Korban ditemukan tewas gantung diri menggunakan sabuk karate di ruang tengah rumahnya.
Informasi dihimpun, korban pertama kali ditemukan istrinya sepulang mengantarkan anaknya ke sekolah.
Awalnya, istri korban curiga karena pintu rumah tertutup. Kecurigaan istri korban bertambah, saat ia mengetuk pintu dan tak kunjung dibuka.
Selanjutnya, istri korban meminta bantuan penghuni asrama sekitar untuk mendobrak pintu rumahnya. Saat didobrak, ia menemukan korban telah gantung diri di ruang tengah.

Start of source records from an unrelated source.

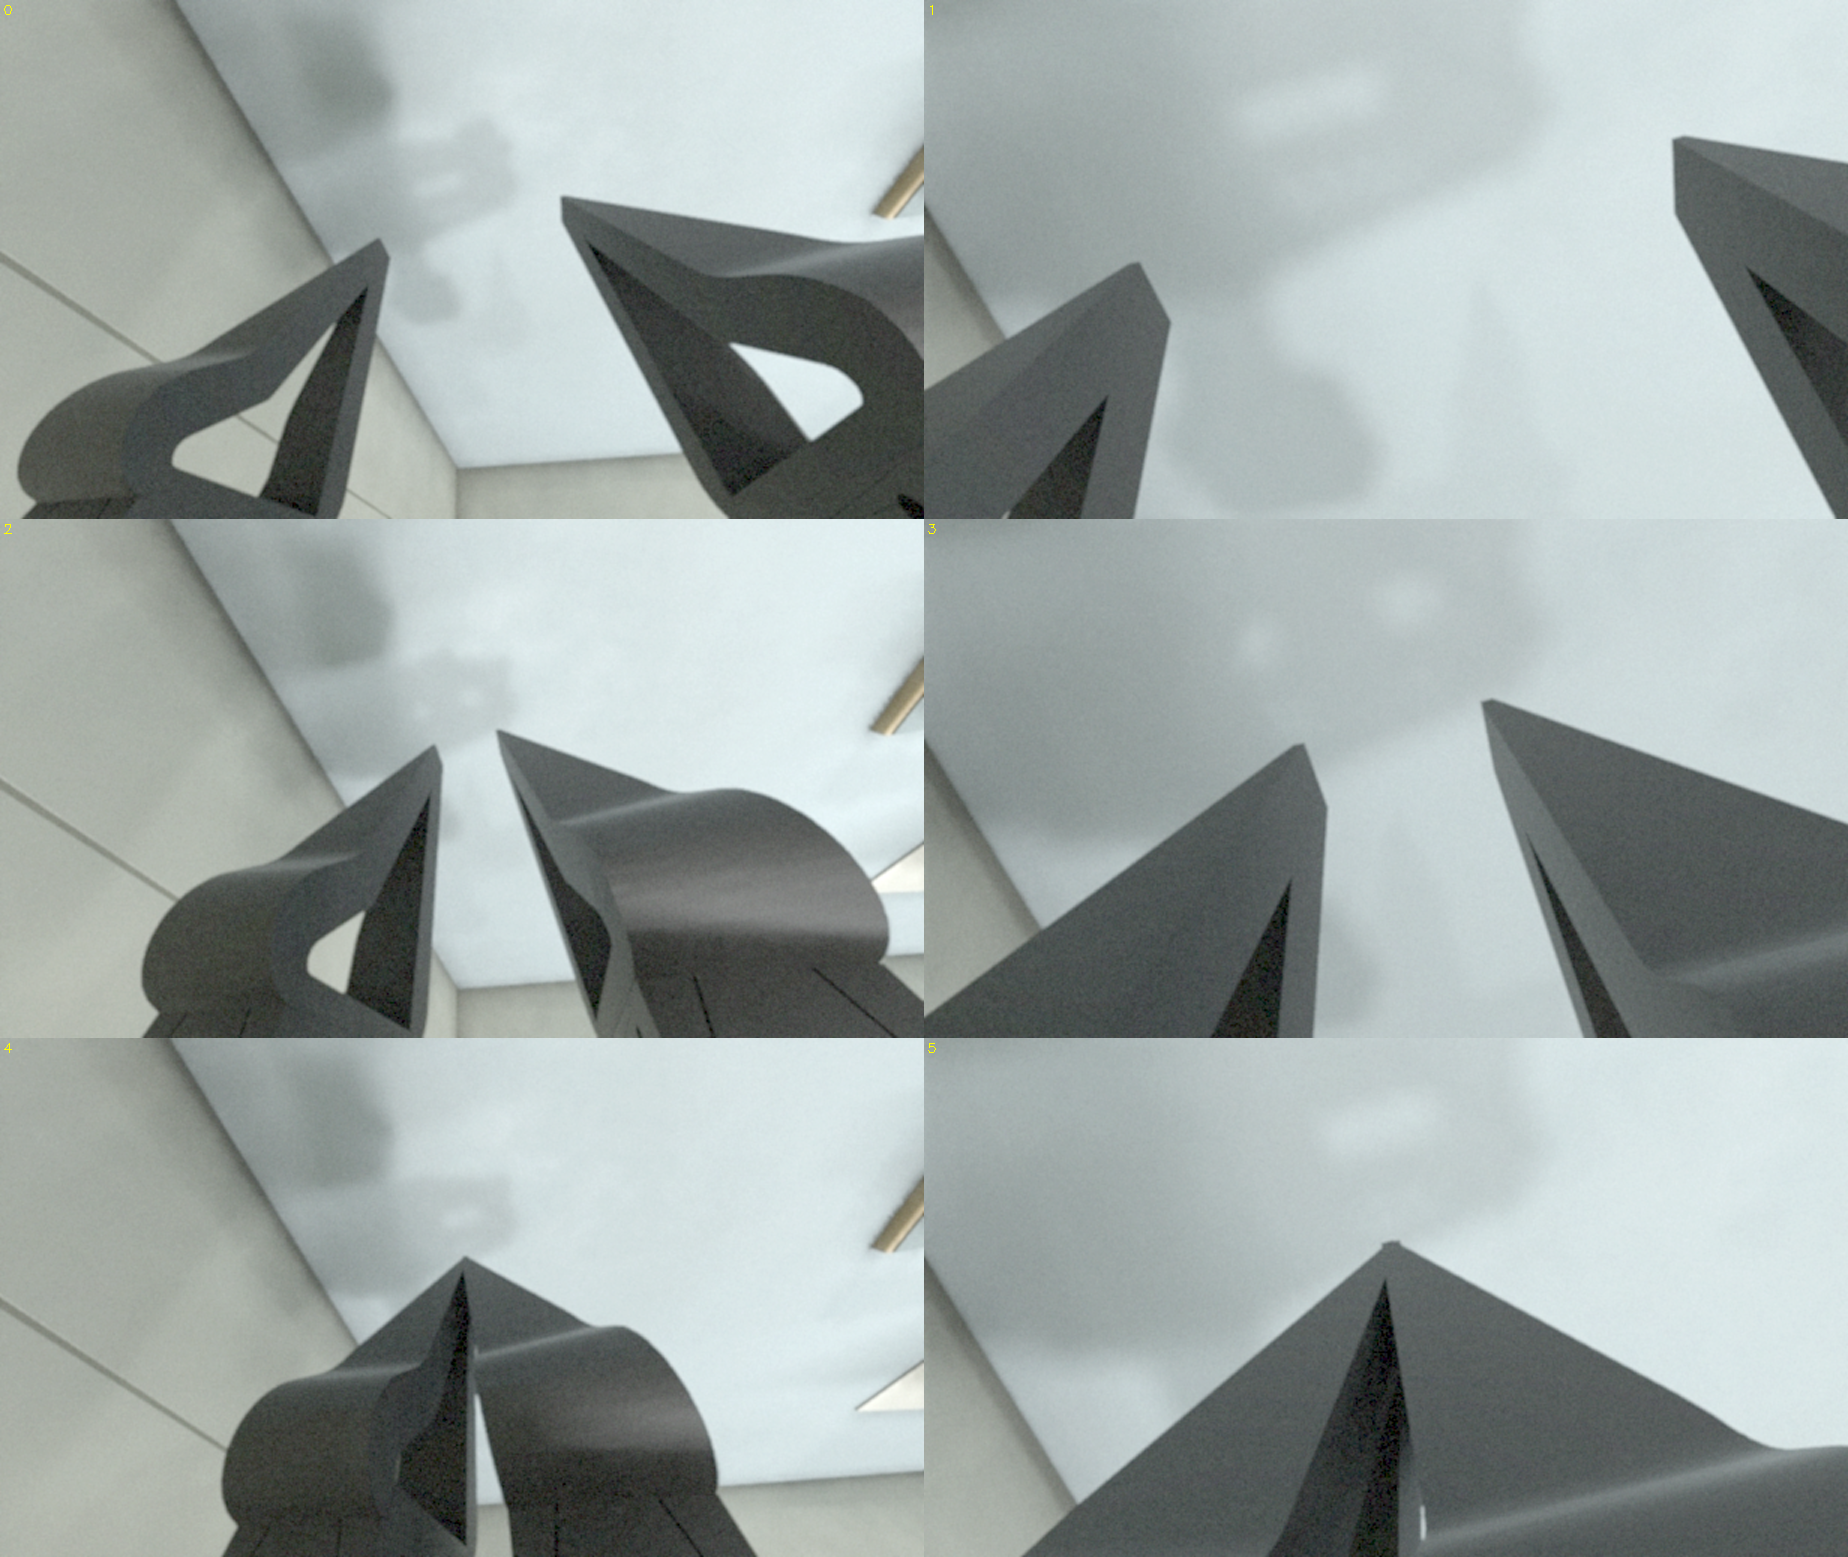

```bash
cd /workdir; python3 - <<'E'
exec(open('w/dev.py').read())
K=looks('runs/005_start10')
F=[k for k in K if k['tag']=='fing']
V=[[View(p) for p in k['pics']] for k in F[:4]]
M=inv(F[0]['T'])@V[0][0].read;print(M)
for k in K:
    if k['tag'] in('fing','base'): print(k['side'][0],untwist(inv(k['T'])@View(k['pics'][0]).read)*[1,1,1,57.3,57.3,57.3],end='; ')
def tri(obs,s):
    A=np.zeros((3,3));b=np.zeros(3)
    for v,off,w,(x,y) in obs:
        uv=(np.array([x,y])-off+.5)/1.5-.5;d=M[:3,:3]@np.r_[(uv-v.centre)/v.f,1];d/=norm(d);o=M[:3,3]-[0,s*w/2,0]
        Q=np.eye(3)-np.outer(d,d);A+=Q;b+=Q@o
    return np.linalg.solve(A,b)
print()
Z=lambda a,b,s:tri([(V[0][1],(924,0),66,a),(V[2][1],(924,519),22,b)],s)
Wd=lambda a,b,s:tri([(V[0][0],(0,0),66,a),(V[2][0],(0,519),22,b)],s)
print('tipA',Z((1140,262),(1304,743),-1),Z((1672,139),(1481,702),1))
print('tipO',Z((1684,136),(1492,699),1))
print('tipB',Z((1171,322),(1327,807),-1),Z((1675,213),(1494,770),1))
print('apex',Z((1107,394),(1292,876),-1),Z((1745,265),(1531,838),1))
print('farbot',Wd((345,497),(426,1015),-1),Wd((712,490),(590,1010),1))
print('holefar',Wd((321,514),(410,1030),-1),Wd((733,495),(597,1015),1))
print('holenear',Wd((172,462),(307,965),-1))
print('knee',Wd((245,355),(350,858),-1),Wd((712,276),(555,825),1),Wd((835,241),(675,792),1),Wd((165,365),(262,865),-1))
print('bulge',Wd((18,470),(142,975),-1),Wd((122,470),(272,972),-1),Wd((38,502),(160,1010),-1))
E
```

"Istrinya pertama kali yang menemukan korban gantung diri," kata seorang penghuni asrama seperti dikabarkan
MedanBagus.com.
Ia tidak menyangka korban mengakhiri hidupnya dengan cara gantung diri.
"Setahu kami orangnya baik dan sosok yang sederhana. Rajin beribadah ke masjid dan tidak pernah tinggal shalat berjamaah ke masjid serta kerap mengaji selepas Shalat Magrib atau Isya," katanya.
Sementara itu, Kepala Unit Reskrim Polsek Medan Helvetia AKP Hendrik Temaluru mengaku belum mendapatkan informasi adanya oknum TNI yang tewas gantung diri di wilayah hukumnya.
"Saya belum dapat informasi, tadi kawan-kawan media juga bertanya tentang kronologis adanya TNI yang gantung diri dan saya sampaikan belum tahu dan tak ada laporan yang masuk," pungkasnya.